Astellas will use the vector to deliver its own genetic payloads and is responsible for R&D, manufacturing and commercialization activities for the resulting programs.

The pharma is dipping its toe in the water through the deal to access a vector that 4DMT has used for four different product candidates. The furthest along is 4D-150, which is in phase 1/2 trials for wet age-related macular degeneration.
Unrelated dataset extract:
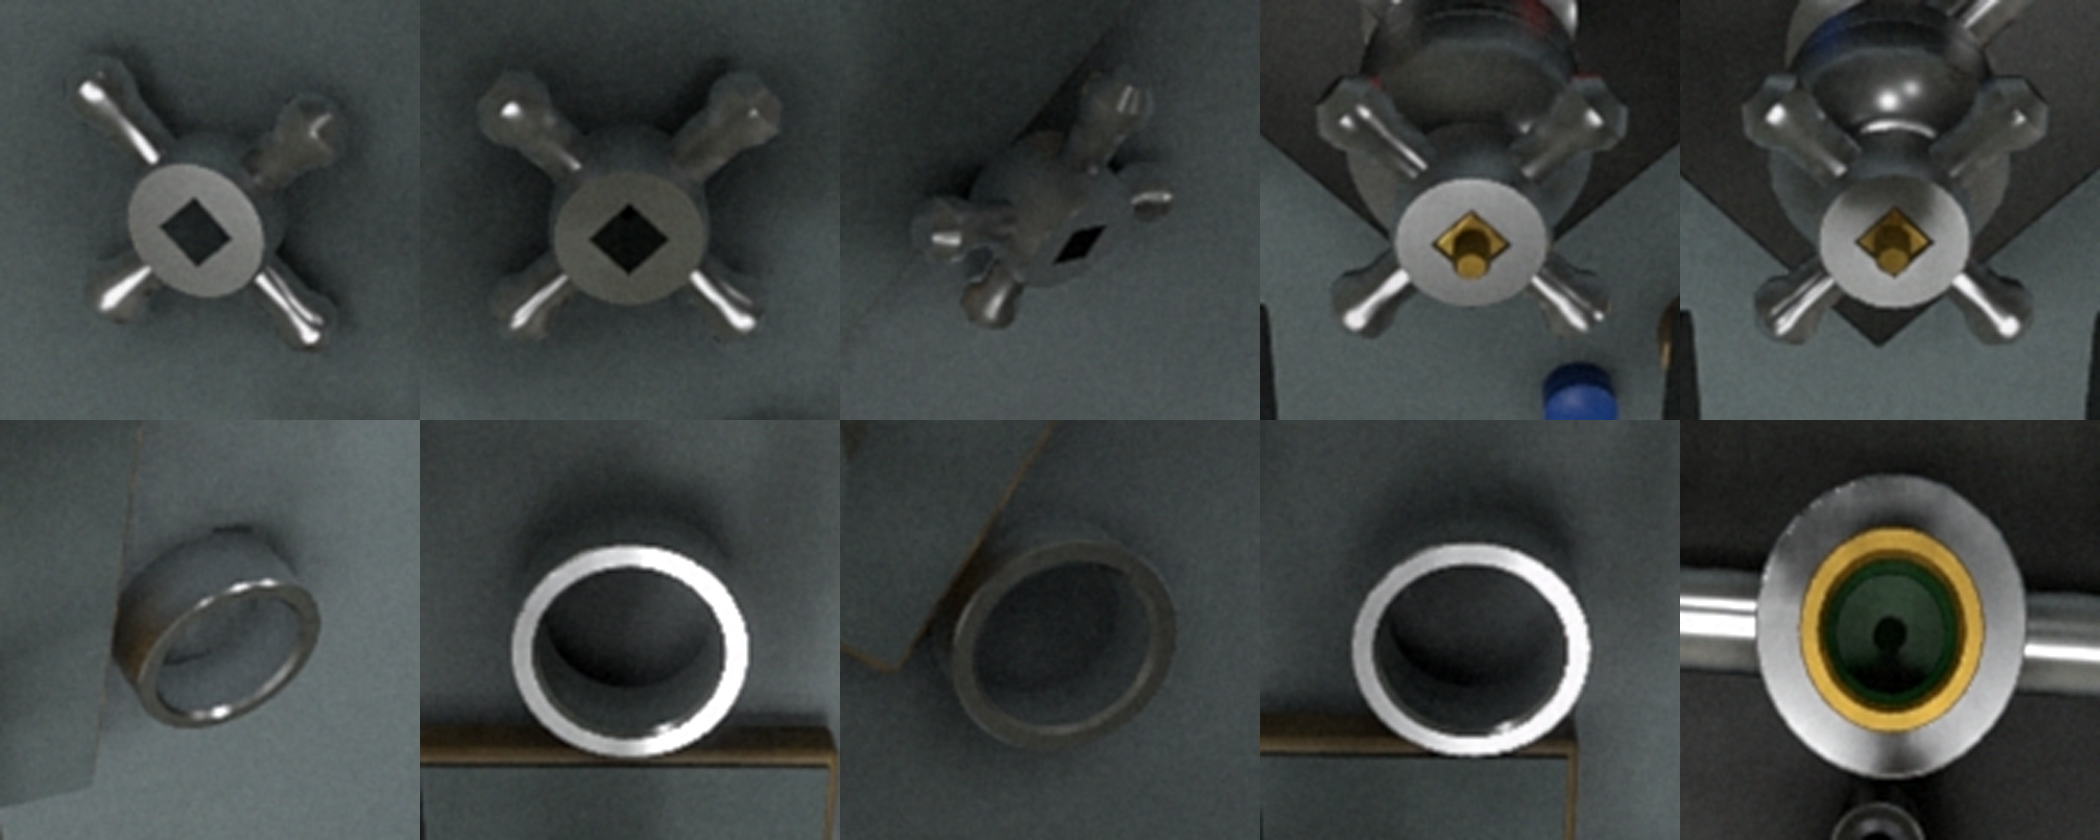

So far, 70 patients have been dosed with therapies that use the vector, according to 4DMT CEO David Kirn, M.D.

R100 is an adeno-associated virus vector designed for intravitreal delivery that has the ability to penetrate the internal limiting membrane barrier and to efficiently transduce the entire retina, according to the release. This results in robust transgene expression in the retinal cells.

4DMT will maintain rights to the use of R100 for large-market non-hereditary ophthalmic diseases, Kirn noted. That includes the pipeline assets 4D-150, 4D-125, 4D-110 and 4D-175.

The deal could help turn around 4DMT’s fortunes after the FDA placed a clinical hold on the biotech’s Fabry disease gene therapy program in February. Enrollment in the program was voluntarily halted in January after three cases of a kidney condition were reported among the first six patients across two trials. An update on that program is expected in the second half, according to 4DMT’s May earnings release.

Astellas, meanwhile, has been busy, with three oncology approvals expected in the next year and a recent deal with Kate Therapeutics that will see the pharma once again enter a fatal neuromuscular disease called X-linked myotubular myopathy. The 4DMT deal fits into Astellas' focus on blindness and regeneration, which is a primary goal of its R&D strategy, the pharma's Chief Strategy Officer Adam Pearson said in the release.